Выбрать главу

ПАРА СЛОВ ОБ АЭРОПОРТАХ

Перевод автора

Можешь утром встать по обыкновению и поехать в аэропорт. Не обязательно, чтобы ты там работал или куда-нибудь улетал. Аэропорт хорошее место для размышлений. Аэропорты в какой-то степени имеют большую прелесть, чем полет.
Они больше всех приближаются к облакам. В них на первый взгляд главное слово — это «полет». На самом же деле его, даже улетевшего в высь, опережают здесь слова «любовь» и «разлука».
Аэропорт походит на некое чистилище, ибо из-за того, что ожидание полета — как маленький взлет, а сам полет может и не состояться, здесь ты еще не в воздухе, но уже и не совсем на земле.
Это место настолько прекрасно, что прекрасна и дорога, туда ведущая, и транспорт, на котором ты едешь по той дороге, и водитель, который управляет тем транспортом, прекрасен и ты, сидящий рядом или позади того водителя.
Пребывая в аэропорту, если ты хоть немного не меняешься к лучшему, то тебе надо обратиться к психологу или поговорить со священником.

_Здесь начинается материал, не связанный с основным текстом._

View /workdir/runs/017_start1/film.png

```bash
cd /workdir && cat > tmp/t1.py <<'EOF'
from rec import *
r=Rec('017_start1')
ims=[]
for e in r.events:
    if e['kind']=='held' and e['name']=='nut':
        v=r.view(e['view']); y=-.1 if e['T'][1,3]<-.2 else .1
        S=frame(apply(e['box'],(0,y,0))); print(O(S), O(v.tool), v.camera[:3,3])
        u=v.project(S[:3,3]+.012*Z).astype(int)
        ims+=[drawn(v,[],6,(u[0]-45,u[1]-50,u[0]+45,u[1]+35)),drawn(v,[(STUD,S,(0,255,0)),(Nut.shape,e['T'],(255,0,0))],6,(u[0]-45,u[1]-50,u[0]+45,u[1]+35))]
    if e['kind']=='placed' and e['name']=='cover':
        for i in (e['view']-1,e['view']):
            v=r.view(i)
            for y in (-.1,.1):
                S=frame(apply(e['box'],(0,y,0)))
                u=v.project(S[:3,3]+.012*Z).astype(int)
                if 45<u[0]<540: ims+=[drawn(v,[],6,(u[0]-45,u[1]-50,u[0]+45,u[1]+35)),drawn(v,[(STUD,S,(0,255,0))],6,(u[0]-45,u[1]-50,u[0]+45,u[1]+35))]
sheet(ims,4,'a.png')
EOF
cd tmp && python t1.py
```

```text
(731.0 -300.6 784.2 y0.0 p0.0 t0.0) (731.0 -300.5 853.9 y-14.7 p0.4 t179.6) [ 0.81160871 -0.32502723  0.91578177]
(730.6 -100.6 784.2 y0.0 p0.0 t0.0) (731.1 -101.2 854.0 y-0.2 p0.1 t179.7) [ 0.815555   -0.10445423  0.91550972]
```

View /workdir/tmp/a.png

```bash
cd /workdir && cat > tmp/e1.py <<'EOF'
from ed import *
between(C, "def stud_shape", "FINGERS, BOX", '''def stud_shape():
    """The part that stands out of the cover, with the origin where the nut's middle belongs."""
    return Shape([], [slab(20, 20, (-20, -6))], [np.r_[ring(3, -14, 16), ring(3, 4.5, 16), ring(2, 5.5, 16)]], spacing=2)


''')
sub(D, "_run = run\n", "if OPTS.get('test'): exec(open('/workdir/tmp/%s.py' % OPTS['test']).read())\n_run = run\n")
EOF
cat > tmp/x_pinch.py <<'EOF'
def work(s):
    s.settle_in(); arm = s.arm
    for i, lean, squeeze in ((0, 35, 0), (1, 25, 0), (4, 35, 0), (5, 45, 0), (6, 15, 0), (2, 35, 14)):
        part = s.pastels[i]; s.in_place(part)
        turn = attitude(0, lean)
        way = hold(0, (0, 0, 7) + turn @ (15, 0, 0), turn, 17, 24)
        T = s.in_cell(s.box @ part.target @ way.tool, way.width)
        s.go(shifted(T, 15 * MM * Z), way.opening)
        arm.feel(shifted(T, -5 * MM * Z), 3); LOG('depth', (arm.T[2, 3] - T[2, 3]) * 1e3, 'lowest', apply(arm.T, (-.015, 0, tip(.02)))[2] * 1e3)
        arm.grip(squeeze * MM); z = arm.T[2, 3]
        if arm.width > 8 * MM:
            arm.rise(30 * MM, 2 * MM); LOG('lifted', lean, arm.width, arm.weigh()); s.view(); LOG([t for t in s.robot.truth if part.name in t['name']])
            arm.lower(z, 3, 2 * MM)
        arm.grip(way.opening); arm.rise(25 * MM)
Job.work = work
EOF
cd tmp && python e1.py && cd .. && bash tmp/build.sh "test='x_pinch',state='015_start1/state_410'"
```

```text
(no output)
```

Значит, ты не чувствуешь и не понимаешь элементарного. Значит, у тебя серьезные внутренние проблемы.
Меня все время интересует, каковы сотрудники аэропортов за их пределами, в любом ином месте, какие вопросы они обсуждают, когда смеются, когда плачут, завороженные чем любят.
Это не те, мне думается, от кого отмахнешься. Они похожи на врачей, которые лечат потоками воздуха, или на музыкантов давно распавшегося оркестра, знающих больше других.
Приятно, что, в общем, можешь улететь, но не улетаешь. Приятно пребывать в аэропорту и думать о том, что же в итоге земля, как не один огромнейший аэропорт.

ПРОЩАНИЕ С АДАМОМ

Перевод И. Ермаковой

Память одолевший, тьму и жалость, пусть тебе хоть яблоко даст Бог, если все, что от меня осталось, — только яблочный переполох.
Хорошо б — женили на похожей, разрешила чтоб тебе она оглянуться и смотреть до дрожи, как легко я ухожу — одна.
Круто вниз уйду, неповторима, проклята, распатлана, стара, словно песня твоего, любимый, лишнего ребра.

ПАМЯТИ ЖИВОГО I

Перевод М. Амелина

С депешей ты лежишь двадцатилетней на том боку, где смолкнет сердца бой. Гвоздь не в ладонь и не в стопу последний, а в лоб тебе вколотится судьбой.
Твой Еврипид с трагедией сугубой: не признаешься, что тебе хана. И плачешь, из Европы силой грубой как в Азию свезенная жена.
Из головы мечты, хромая, вышли. Ты смотришь из бездонности на дно. Так в зеркало сам на себя глядишь ли, из зеркала ль взираешь — все одно.